“Dead zones” on the rise
The number of oxygen-starved “dead zones” in coastal waters has doubled over the past decade to nearly 150 worldwide and is projected to become the greatest threat to marine ecosystems, according to a new report from the UN Environment Program (UNEP). The culprit is the 160 million tons of nitrogen dumped into the environment every year from fertilizers, sewage, and fossil-fuel burning, which are driving the growth of massive algal blooms that die and then consume oxygen. The nitrogen inputs must be scaled back through efficient fertilizer use, appropriate sanitation technologies, and scrubbing nitrogen from exhaust gases, UNEP says.

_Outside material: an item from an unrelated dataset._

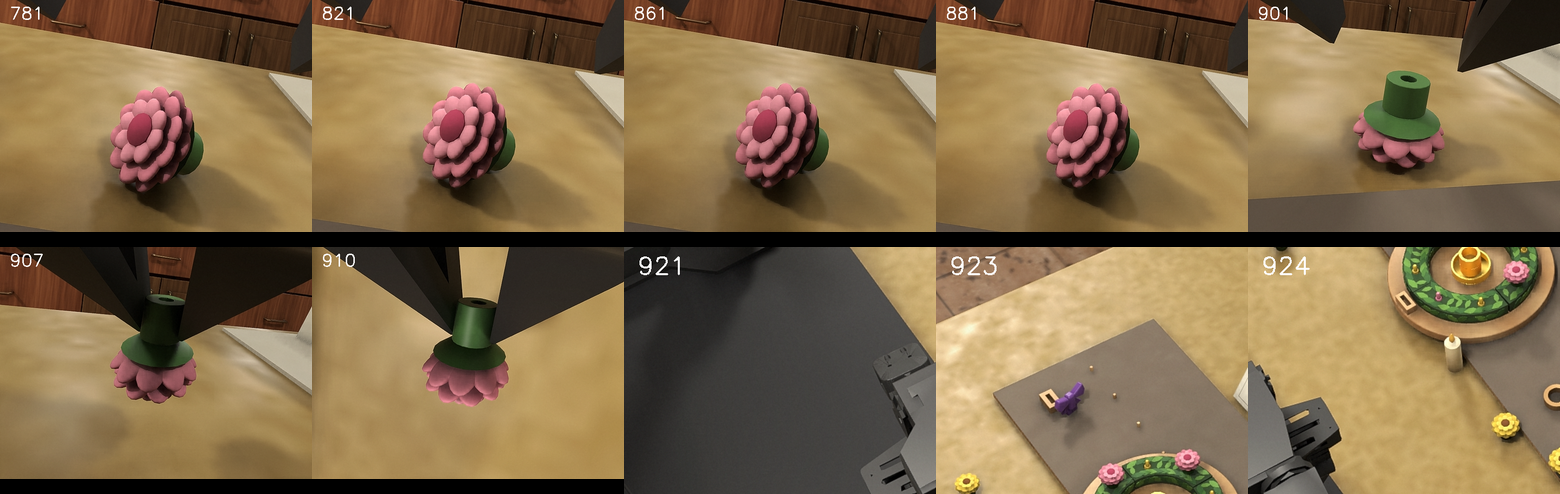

The report, released on March 31 as the first annual Global Environment Outlook Year Book 2003, highlights the fertilization of the planet as a spreading threat due to a rapidly growing and industrializing human population, says Nick Nuttall, a spokesperson for UNEP. “Oxygen-starved coastal waters will worsen as developing countries expand the use of industrial fertilizers and increasing human numbers put cities on a massive growth curve, generating more sewage and exhaust gases,” he warns.
The nutrient overload, which has nearly tripled the amount of nitrogen delivered to vulnerable coastal seabeds through natural processes, generates low oxygen zones that range in sizes up to 70,000 km2, the report says. Fisheries are destroyed when oxygen concentrations drop below 2 milliliters of oxygen per liter because adult fish suffocate and their spawning habitat is ruined, says Bob Diaz, a marine biologist at the College of William and Mary and a coauthor of the report. “In the 20th century, loss of fish stocks from over-fishing was the biggest marine issue, but in the 21st century the key factor affecting fish stocks will be oxygen depletion,” he says.
Since the 1960s, the number of oxygen-depleted ecosystems worldwide has doubled every 10 years to a total of 146, the report says. Climate change could compound the problem in areas where increased rainfall flushes more nutrients into coastal waters and strengthens the stratification of the water column, which cuts off fresh oxygen inputs to bottom waters. For example, the report predicts that a doubling of carbon dioxide levels would boost Mississippi River discharge into the Gulf of Mexico by 20%, leading to a 50% increase in algal production, a 30–60% decrease in oxygen, and expansion of the Gulf’s dead zone.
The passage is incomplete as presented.